Buteau Jean, Spatz Marianne L, Accili Domenico
Department of Medicine, Naomi Berrie Diabetes Center, Columbia University Medical Center, Berrie Research Pavilion, 1150 St. Nicholas Ave., Room 238, New York, NY 10032, USA.
Diabetes. 2006 May;55(5):1190-6. doi: 10.2337/db05-0825.

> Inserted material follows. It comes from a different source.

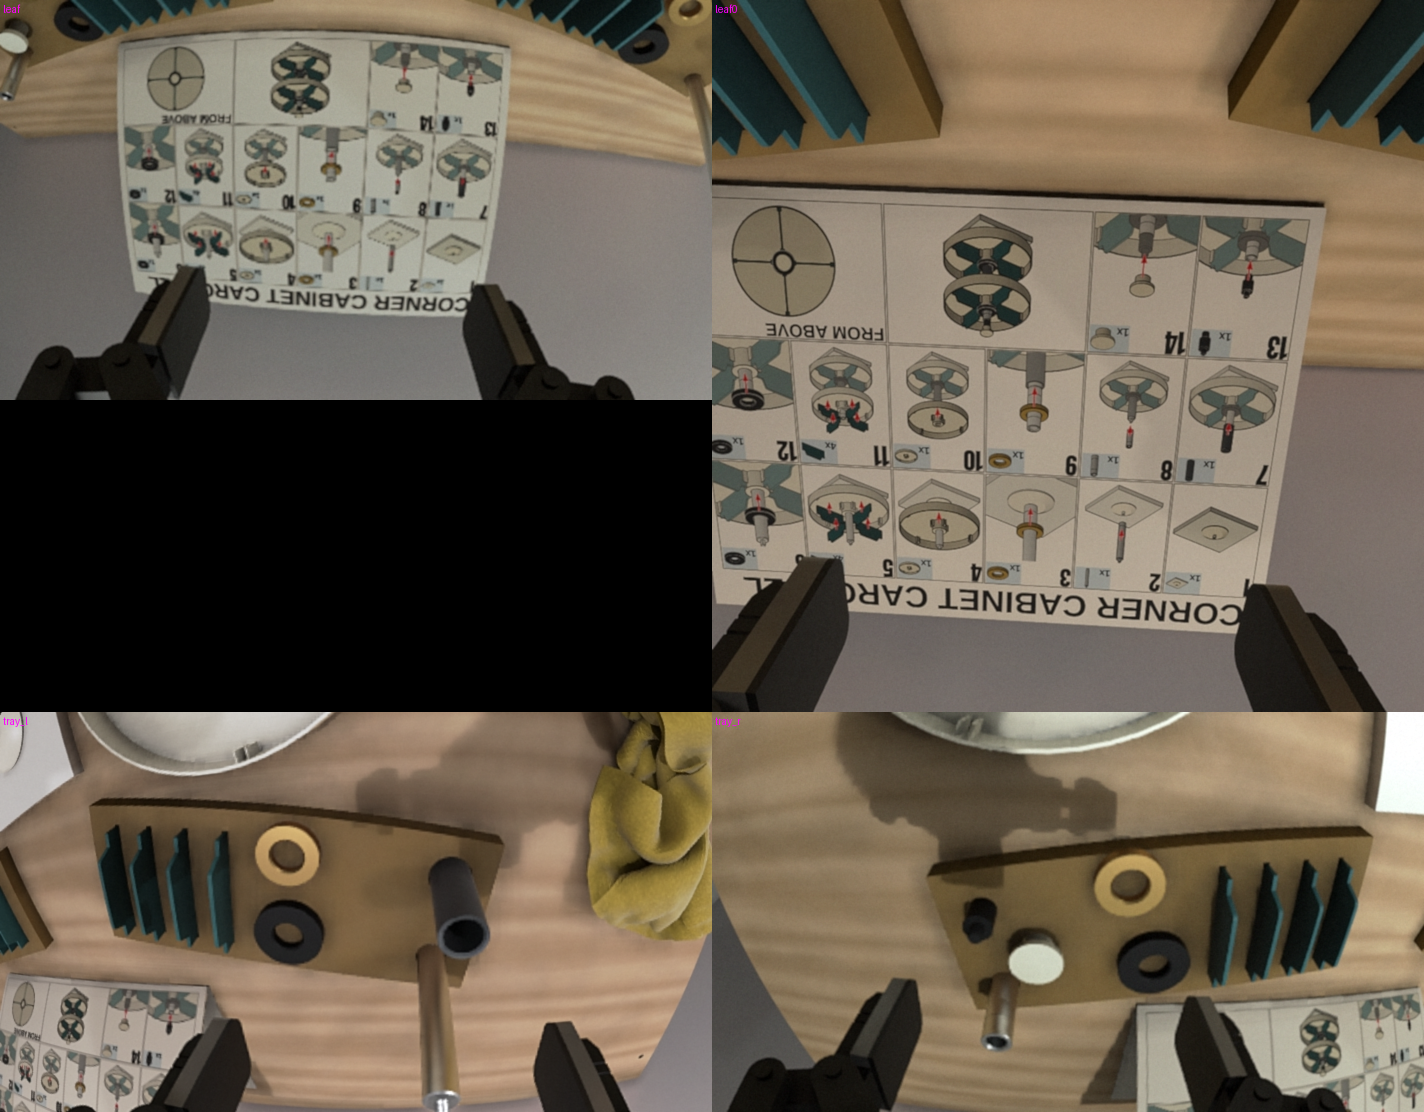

The glucoincretin hormone glucagon-like peptide-1 (GLP-1) increases pancreatic beta-cell proliferation and survival through sequential activation of the epidermal growth factor receptor (EGFR), phosphatidylinositol-3 kinase (PI 3-kinase), and Akt. We investigated the role of transcription factor FoxO1 in the proliferative and antiapoptotic actions of GLP-1 in beta-cells. GLP-1 inhibited FoxO1 through phosphorylation-dependent nuclear exclusion in pancreatic beta (INS832/13) cells. The effect of GLP-1 was suppressed by inhibitors of EGFR (AG1478) and PI 3-kinase (LY294002). In contrast, LY294002 but not AG1478 suppressed insulin-induced FoxO1 phosphorylation. Expression of constitutively nuclear FoxO1 in beta-cells prevented the proliferative and antiapoptotic actions of GLP-1 in cultured beta-cells and the increase in pancreatic beta-cell mass in response to Exendin4 in transgenic mice. Gene expression and chromatin immunoprecipitation assays demonstrated that GLP-1 increases pancreatic and duodenal homeobox gene-1 and Foxa2 expression and inhibits FoxO1 binding to both promoters. We propose that FoxO1 mediates the pleiotropic effects of the glucoincretin hormone on cell proliferation and survival.
胰高血糖素样肽-1(GLP-1)这种肠促胰岛素激素通过依次激活表皮生长因子受体(EGFR)、磷脂酰肌醇-3激酶(PI 3-激酶)和Akt,增加胰腺β细胞的增殖和存活。我们研究了转录因子FoxO1在GLP-1对β细胞的增殖和抗凋亡作用中的作用。在胰腺β(INS832/13)细胞中,GLP-1通过磷酸化依赖性核排除抑制FoxO1。EGFR抑制剂(AG1478)和PI 3-激酶抑制剂(LY294002)抑制了GLP-1的作用。相反,LY294002而非AG1478抑制胰岛素诱导的FoxO1磷酸化。β细胞中组成型核FoxO1的表达阻止了GLP-1在培养的β细胞中的增殖和抗凋亡作用,以及转基因小鼠中对艾塞那肽4反应时胰腺β细胞质量的增加。基因表达和染色质免疫沉淀分析表明,GLP-1增加胰腺和十二指肠同源盒基因-1以及Foxa2的表达,并抑制FoxO1与两个启动子的结合。我们提出,FoxO1介导了肠促胰岛素激素对细胞增殖和存活的多效性作用。